Priorities – and why we hate sales calls

in Content Marketing, General Marketing Ideas

no sales calls

Imagine for a minute that you’re busy at work with a major deadline looming or furiously scrambling to get the kids into the car for the morning school run.

And the phone rings.

It’s a telemarketer. In fact, it’s an insistent telemarketer with all kinds of cunning questions and well-honed tactics to keep you guessing and – most importantly – on the phone.

You’re busy. You’ve got other priorities. They’ve interrupted you and chances are what they’re selling isn’t something you’re interested in buying anyway. Even if you were, now is certainly not the right time.

If this happened to you, chances are you wouldn’t be too pleased. It’s been happening to me all day.

But this is how we traditionally treat our prospective clients and customers all the time. Even if you don’t use telemarketing you’re still interrupting people. You get in the way of their favourite TV show. You pop up in the middle of an interesting article in their favourite magazine. You litter their ‘in tray’ with your direct mail.

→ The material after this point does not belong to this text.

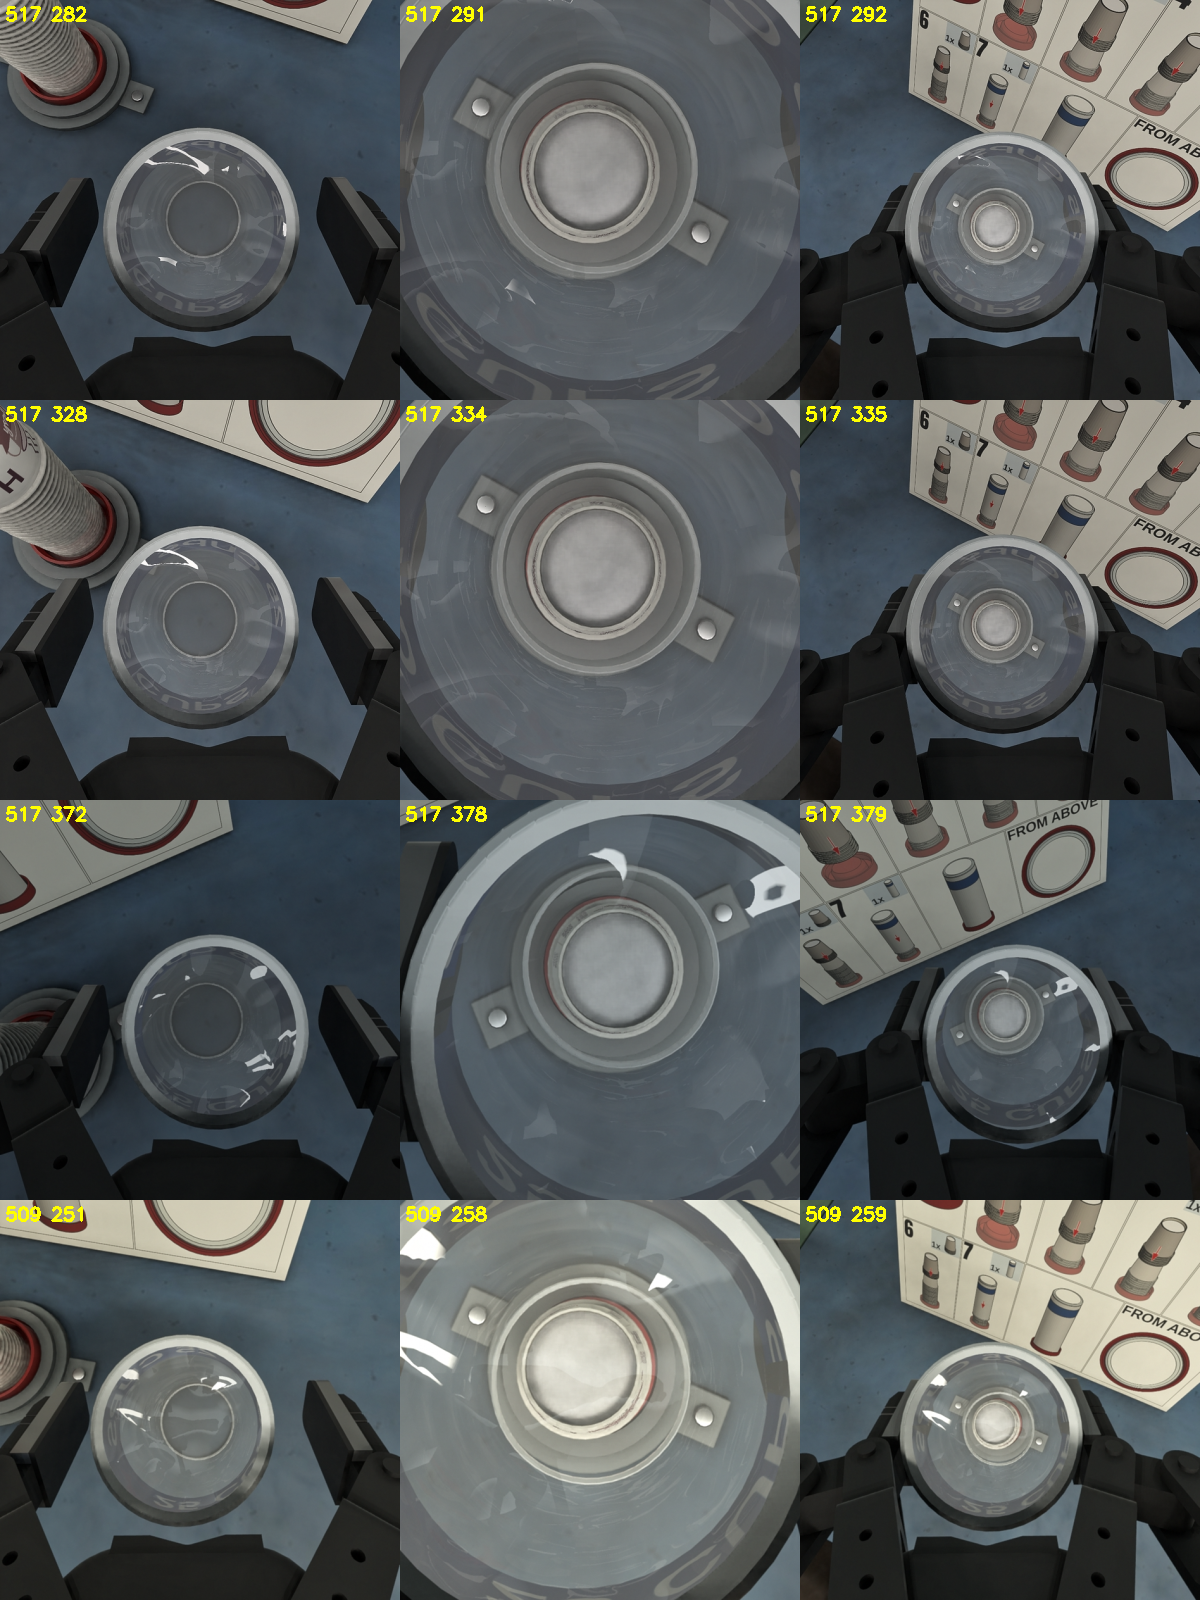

Of course you may have something useful to say – and maybe even something useful to sell them. But you’re doing it on your terms and expecting your intended audience to make your business their priority – when what they really need to do is get Jimmy to put his shoes on and get in the car.

In short, we’ve got things the wrong way around.

We need to stop trying to force our prospective customers to listen when they’re least willing to. We need to start making solutions to their problems available to them when they need them.

Does that mean we stop using telemarketing or advertising or direct mail? Perhaps. More to the point, we need to look again at how we use the tools available to us.